The option saved_caches_directory
defaults to
/var/lib/cassandra/saved_caches
and is used
to store cached data. The third option is the
commitlog_directory
, which defaults to
/var/lib/cassandra/commitlog
. This directory is
used for storing the write-ahead log. If you aim for maximum
performance, you might want to consider storing the commit-log on
a different disk than the data directories. For simple test setups
however, storing the commit-log on the same disk is fine.

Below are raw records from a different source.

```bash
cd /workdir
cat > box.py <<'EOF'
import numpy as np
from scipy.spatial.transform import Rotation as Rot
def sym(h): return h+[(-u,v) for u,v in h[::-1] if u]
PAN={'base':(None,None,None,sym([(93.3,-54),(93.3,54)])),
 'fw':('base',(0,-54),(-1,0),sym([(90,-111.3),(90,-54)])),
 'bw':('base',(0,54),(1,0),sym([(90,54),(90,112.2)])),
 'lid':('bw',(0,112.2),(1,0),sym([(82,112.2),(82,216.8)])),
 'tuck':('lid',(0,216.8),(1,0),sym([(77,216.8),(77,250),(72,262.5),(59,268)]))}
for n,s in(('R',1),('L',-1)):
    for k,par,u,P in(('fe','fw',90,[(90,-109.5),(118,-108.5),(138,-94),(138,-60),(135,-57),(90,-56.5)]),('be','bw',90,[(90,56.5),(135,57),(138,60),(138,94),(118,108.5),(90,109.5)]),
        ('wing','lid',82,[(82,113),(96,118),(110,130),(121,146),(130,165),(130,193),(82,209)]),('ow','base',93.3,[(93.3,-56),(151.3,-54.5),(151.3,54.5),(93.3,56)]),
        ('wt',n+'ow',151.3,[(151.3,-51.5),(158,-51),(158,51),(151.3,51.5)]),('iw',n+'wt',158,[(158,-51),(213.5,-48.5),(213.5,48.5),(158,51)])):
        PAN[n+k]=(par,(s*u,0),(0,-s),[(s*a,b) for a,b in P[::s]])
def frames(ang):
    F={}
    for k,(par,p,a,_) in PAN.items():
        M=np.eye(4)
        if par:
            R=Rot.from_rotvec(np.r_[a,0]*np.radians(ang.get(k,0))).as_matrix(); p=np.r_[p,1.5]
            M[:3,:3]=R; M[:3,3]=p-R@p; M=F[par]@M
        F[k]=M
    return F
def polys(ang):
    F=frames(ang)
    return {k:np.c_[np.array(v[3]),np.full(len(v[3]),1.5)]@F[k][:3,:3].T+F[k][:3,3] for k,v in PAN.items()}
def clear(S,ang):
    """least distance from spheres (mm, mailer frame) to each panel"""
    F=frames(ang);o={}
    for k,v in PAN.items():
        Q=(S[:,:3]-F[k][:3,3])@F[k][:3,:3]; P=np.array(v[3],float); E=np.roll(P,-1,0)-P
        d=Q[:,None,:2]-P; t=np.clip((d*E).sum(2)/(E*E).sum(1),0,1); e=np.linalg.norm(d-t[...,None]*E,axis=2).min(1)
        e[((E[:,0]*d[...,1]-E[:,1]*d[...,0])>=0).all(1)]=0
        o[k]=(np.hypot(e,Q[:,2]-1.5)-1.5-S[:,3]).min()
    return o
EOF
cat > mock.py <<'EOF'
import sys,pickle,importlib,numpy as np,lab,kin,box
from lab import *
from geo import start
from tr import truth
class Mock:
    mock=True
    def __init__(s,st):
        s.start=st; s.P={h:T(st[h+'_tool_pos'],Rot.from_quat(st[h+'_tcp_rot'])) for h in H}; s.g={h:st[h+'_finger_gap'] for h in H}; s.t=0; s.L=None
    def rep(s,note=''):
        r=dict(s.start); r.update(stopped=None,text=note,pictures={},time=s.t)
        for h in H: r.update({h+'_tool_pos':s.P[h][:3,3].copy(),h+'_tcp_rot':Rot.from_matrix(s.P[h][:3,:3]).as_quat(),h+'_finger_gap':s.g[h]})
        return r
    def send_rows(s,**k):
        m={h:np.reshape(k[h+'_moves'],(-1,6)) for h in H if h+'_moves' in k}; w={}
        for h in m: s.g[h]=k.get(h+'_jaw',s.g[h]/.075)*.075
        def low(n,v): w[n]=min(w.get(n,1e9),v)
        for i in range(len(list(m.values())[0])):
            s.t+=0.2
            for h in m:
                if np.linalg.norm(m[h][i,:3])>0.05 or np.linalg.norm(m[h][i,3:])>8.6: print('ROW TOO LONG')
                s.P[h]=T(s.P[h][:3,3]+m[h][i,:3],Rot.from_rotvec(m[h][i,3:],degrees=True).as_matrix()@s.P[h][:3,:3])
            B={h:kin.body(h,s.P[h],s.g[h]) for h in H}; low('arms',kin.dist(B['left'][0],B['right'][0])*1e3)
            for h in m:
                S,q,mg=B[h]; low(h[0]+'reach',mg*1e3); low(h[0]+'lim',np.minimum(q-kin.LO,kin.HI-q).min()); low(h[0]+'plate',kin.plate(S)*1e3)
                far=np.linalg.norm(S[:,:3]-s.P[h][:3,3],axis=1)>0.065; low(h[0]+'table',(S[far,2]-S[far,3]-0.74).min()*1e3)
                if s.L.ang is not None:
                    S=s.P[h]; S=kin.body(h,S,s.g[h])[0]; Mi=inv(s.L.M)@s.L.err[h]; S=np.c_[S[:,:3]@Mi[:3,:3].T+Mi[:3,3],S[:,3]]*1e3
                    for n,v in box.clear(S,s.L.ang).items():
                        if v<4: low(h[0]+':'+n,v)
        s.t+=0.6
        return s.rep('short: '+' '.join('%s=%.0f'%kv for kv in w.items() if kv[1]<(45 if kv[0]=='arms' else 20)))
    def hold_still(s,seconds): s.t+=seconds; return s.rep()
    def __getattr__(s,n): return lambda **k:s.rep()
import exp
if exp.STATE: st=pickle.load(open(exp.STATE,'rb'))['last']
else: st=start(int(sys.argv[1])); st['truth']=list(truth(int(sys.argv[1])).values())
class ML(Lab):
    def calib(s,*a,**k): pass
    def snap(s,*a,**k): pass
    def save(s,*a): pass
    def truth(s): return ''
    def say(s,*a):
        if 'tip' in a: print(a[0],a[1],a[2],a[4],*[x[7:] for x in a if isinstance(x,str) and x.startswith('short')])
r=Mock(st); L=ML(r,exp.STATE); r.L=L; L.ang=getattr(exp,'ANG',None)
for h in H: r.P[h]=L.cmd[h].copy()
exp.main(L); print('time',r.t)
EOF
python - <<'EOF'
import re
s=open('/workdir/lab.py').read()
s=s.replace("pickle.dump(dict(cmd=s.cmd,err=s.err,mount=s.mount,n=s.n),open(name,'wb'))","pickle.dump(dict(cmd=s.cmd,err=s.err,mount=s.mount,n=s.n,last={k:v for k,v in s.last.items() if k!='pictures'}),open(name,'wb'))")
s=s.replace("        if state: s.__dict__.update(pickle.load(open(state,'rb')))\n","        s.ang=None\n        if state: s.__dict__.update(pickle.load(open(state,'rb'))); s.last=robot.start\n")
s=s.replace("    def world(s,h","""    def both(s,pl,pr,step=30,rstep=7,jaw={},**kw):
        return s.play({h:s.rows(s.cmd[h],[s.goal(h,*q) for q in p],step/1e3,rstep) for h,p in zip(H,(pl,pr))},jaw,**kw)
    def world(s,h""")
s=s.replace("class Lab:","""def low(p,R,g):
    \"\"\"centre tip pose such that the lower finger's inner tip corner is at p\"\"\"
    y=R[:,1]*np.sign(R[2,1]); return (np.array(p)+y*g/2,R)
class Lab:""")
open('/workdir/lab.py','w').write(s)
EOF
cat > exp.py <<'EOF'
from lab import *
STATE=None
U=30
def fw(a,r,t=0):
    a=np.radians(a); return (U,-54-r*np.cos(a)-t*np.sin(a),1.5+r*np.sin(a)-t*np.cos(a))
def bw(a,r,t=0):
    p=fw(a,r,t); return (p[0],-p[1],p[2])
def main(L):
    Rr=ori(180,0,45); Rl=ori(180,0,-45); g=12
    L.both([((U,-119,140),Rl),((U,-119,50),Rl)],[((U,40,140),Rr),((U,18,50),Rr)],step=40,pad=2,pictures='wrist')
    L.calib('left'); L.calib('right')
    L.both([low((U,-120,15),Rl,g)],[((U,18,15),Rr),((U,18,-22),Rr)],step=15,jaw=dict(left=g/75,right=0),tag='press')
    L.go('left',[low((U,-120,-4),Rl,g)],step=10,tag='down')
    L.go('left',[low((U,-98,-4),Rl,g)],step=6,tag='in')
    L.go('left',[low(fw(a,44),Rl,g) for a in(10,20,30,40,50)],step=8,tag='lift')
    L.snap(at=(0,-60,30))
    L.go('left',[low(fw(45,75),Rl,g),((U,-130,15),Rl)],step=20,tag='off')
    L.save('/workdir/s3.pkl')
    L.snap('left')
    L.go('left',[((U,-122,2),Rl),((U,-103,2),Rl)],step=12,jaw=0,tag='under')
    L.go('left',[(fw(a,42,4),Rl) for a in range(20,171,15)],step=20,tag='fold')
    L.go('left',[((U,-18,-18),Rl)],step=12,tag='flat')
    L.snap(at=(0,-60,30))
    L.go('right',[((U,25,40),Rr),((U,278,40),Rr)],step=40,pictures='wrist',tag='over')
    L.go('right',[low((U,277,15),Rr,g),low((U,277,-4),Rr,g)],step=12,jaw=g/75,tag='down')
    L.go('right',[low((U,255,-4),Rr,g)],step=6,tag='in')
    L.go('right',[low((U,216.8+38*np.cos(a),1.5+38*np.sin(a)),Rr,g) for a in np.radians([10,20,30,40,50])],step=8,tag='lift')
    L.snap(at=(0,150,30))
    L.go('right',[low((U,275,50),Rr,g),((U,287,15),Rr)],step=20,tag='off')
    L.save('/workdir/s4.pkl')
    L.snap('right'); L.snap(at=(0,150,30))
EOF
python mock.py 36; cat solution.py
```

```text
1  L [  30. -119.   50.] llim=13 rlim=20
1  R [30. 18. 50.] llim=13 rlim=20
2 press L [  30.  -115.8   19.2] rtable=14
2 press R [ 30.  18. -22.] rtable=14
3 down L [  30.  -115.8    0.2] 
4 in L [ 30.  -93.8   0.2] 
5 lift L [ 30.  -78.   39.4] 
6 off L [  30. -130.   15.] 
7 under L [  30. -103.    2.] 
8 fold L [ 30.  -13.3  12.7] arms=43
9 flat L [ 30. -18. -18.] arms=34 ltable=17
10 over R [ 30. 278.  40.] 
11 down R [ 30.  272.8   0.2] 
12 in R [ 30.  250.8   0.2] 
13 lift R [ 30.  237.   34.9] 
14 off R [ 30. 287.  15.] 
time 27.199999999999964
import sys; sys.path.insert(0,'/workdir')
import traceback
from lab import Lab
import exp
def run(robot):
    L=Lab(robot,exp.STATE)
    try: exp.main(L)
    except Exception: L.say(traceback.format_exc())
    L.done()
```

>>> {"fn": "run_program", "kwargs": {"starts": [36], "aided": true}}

The last directory is configured in
log4j-server.properties
and is used to store
the server log. The option log4j.appender.R.File
defaults to /var/log/cassandra/system.log
.
In contrast to the other options, this option specifies the file and
not a directory.
Note | |
---|---|
If the Cassandra server, the Cassandra Archiver Engine and the Control System Studio client are all running on the same machine, you can skip this step. |
There are five configuration regarding the network interface used
by the cassandra server. The first three options
(storage_port
,
ssl_storage_port
and
listen_address
) are only relevant for a
multi-node Cassandra cluster and thus outside the scope of this
manual.
The other two options (rpc_address
and
rpc_port
) are relevant if you want to run
Control System Studio or the archive engine on different machines
than the Cassandra server. By default rpc_address
is configured to only listen on the loopback interface. You should
change this to the IP address of the network interface your machine
uses to connect to the rest of the network. If you are sure, your
hostname and IP address configuration is correct (in particular
/etc/hosts
and
/etc/hostname
are configured correctly), you
can also set a blank value, to make Cassandra deterine the right
IP address by itself.
The rpc_port
option needs only to be changed, if
you run two or more Cassandra servers on the same host, or a
different service uses the same port. By default TCP port 9160 is
used for the
Thrift service.
If you change this port number, you also have to adjust the setting
in the archive engine and archive reader configurations.
Note | |
---|---|
Configuring the authentication options is completely optional. By default, Cassandra grants full write-access to all connections without any authentication. If using Cassandra in a production environment, you might want to use authentication for better security however. |
Cassandra's security system divides into two components: authentication and authorization. Authentication is the task of checking credentials provided by a client and assigning a principal. Authentication is the task of checking whether a specific principal may perform a certain operation.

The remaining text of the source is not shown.